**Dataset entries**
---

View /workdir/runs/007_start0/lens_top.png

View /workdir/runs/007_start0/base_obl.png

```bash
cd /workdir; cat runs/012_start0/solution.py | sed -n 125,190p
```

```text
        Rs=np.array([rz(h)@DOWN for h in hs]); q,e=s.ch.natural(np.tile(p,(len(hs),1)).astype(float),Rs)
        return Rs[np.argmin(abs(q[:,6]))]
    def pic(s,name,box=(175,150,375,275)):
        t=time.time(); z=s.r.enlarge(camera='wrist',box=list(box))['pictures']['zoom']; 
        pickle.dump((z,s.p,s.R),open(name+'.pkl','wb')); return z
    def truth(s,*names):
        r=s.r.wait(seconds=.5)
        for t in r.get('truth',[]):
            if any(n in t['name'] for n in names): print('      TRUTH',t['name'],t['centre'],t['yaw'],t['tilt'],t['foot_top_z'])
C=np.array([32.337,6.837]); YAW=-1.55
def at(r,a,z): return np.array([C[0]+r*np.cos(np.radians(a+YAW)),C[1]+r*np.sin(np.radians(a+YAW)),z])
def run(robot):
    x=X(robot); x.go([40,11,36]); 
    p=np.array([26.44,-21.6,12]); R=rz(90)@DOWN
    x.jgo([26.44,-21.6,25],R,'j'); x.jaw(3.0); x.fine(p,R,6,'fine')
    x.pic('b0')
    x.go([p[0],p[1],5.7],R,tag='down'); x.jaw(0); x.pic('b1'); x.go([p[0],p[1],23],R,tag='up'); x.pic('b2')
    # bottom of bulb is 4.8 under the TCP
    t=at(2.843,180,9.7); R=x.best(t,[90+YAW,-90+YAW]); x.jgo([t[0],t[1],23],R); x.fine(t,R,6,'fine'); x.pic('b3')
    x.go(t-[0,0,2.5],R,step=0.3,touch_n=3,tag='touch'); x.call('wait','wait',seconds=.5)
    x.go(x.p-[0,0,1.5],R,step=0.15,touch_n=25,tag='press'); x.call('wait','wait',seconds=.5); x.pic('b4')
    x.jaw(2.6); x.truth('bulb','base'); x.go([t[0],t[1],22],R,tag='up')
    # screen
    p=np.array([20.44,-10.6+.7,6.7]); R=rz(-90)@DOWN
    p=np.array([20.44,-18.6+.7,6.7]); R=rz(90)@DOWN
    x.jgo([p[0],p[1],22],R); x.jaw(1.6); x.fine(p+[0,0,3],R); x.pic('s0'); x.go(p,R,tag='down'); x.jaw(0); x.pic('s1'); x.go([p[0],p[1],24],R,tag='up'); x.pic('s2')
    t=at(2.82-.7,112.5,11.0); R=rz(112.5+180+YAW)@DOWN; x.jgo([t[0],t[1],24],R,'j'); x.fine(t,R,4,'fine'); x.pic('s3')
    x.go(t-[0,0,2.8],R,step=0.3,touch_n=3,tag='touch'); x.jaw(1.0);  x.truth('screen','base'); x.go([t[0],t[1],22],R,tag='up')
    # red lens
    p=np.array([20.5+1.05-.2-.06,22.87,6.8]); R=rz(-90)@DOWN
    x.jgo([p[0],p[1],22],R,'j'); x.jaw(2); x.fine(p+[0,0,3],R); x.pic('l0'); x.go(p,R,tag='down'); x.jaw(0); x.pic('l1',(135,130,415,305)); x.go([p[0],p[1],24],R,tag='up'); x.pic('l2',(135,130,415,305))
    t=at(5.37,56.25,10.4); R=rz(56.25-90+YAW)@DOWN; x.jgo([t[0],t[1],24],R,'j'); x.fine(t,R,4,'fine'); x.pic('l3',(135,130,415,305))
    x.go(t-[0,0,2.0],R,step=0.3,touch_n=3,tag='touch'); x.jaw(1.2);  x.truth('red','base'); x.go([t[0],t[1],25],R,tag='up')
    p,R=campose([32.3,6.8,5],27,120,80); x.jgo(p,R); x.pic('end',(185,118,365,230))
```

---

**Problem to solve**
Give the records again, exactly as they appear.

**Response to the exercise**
View /workdir/runs/007_start0/lens_top.png

View /workdir/runs/007_start0/base_obl.png

```bash
cd /workdir; cat runs/012_start0/solution.py | sed -n 125,190p
```

```text
        Rs=np.array([rz(h)@DOWN for h in hs]); q,e=s.ch.natural(np.tile(p,(len(hs),1)).astype(float),Rs)
        return Rs[np.argmin(abs(q[:,6]))]
    def pic(s,name,box=(175,150,375,275)):
        t=time.time(); z=s.r.enlarge(camera='wrist',box=list(box))['pictures']['zoom']; 
        pickle.dump((z,s.p,s.R),open(name+'.pkl','wb')); return z
    def truth(s,*names):
        r=s.r.wait(seconds=.5)
        for t in r.get('truth',[]):
            if any(n in t['name'] for n in names): print('      TRUTH',t['name'],t['centre'],t['yaw'],t['tilt'],t['foot_top_z'])
C=np.array([32.337,6.837]); YAW=-1.55
def at(r,a,z): return np.array([C[0]+r*np.cos(np.radians(a+YAW)),C[1]+r*np.sin(np.radians(a+YAW)),z])
def run(robot):
    x=X(robot); x.go([40,11,36]); 
    p=np.array([26.44,-21.6,12]); R=rz(90)@DOWN
    x.jgo([26.44,-21.6,25],R,'j'); x.jaw(3.0); x.fine(p,R,6,'fine')
    x.pic('b0')
    x.go([p[0],p[1],5.7],R,tag='down'); x.jaw(0); x.pic('b1'); x.go([p[0],p[1],23],R,tag='up'); x.pic('b2')
    # bottom of bulb is 4.8 under the TCP
    t=at(2.843,180,9.7); R=x.best(t,[90+YAW,-90+YAW]); x.jgo([t[0],t[1],23],R); x.fine(t,R,6,'fine'); x.pic('b3')
    x.go(t-[0,0,2.5],R,step=0.3,touch_n=3,tag='touch'); x.call('wait','wait',seconds=.5)
    x.go(x.p-[0,0,1.5],R,step=0.15,touch_n=25,tag='press'); x.call('wait','wait',seconds=.5); x.pic('b4')
    x.jaw(2.6); x.truth('bulb','base'); x.go([t[0],t[1],22],R,tag='up')
    # screen
    p=np.array([20.44,-10.6+.7,6.7]); R=rz(-90)@DOWN
    p=np.array([20.44,-18.6+.7,6.7]); R=rz(90)@DOWN
    x.jgo([p[0],p[1],22],R); x.jaw(1.6); x.fine(p+[0,0,3],R); x.pic('s0'); x.go(p,R,tag='down'); x.jaw(0); x.pic('s1'); x.go([p[0],p[1],24],R,tag='up'); x.pic('s2')
    t=at(2.82-.7,112.5,11.0); R=rz(112.5+180+YAW)@DOWN; x.jgo([t[0],t[1],24],R,'j'); x.fine(t,R,4,'fine'); x.pic('s3')
    x.go(t-[0,0,2.8],R,step=0.3,touch_n=3,tag='touch'); x.jaw(1.0);  x.truth('screen','base'); x.go([t[0],t[1],22],R,tag='up')
    # red lens
    p=np.array([20.5+1.05-.2-.06,22.87,6.8]); R=rz(-90)@DOWN
    x.jgo([p[0],p[1],22],R,'j'); x.jaw(2); x.fine(p+[0,0,3],R); x.pic('l0'); x.go(p,R,tag='down'); x.jaw(0); x.pic('l1',(135,130,415,305)); x.go([p[0],p[1],24],R,tag='up'); x.pic('l2',(135,130,415,305))
    t=at(5.37,56.25,10.4); R=rz(56.25-90+YAW)@DOWN; x.jgo([t[0],t[1],24],R,'j'); x.fine(t,R,4,'fine'); x.pic('l3',(135,130,415,305))
    x.go(t-[0,0,2.0],R,step=0.3,touch_n=3,tag='touch'); x.jaw(1.2);  x.truth('red','base'); x.go([t[0],t[1],25],R,tag='up')
    p,R=campose([32.3,6.8,5],27,120,80); x.jgo(p,R); x.pic('end',(185,118,365,230))
```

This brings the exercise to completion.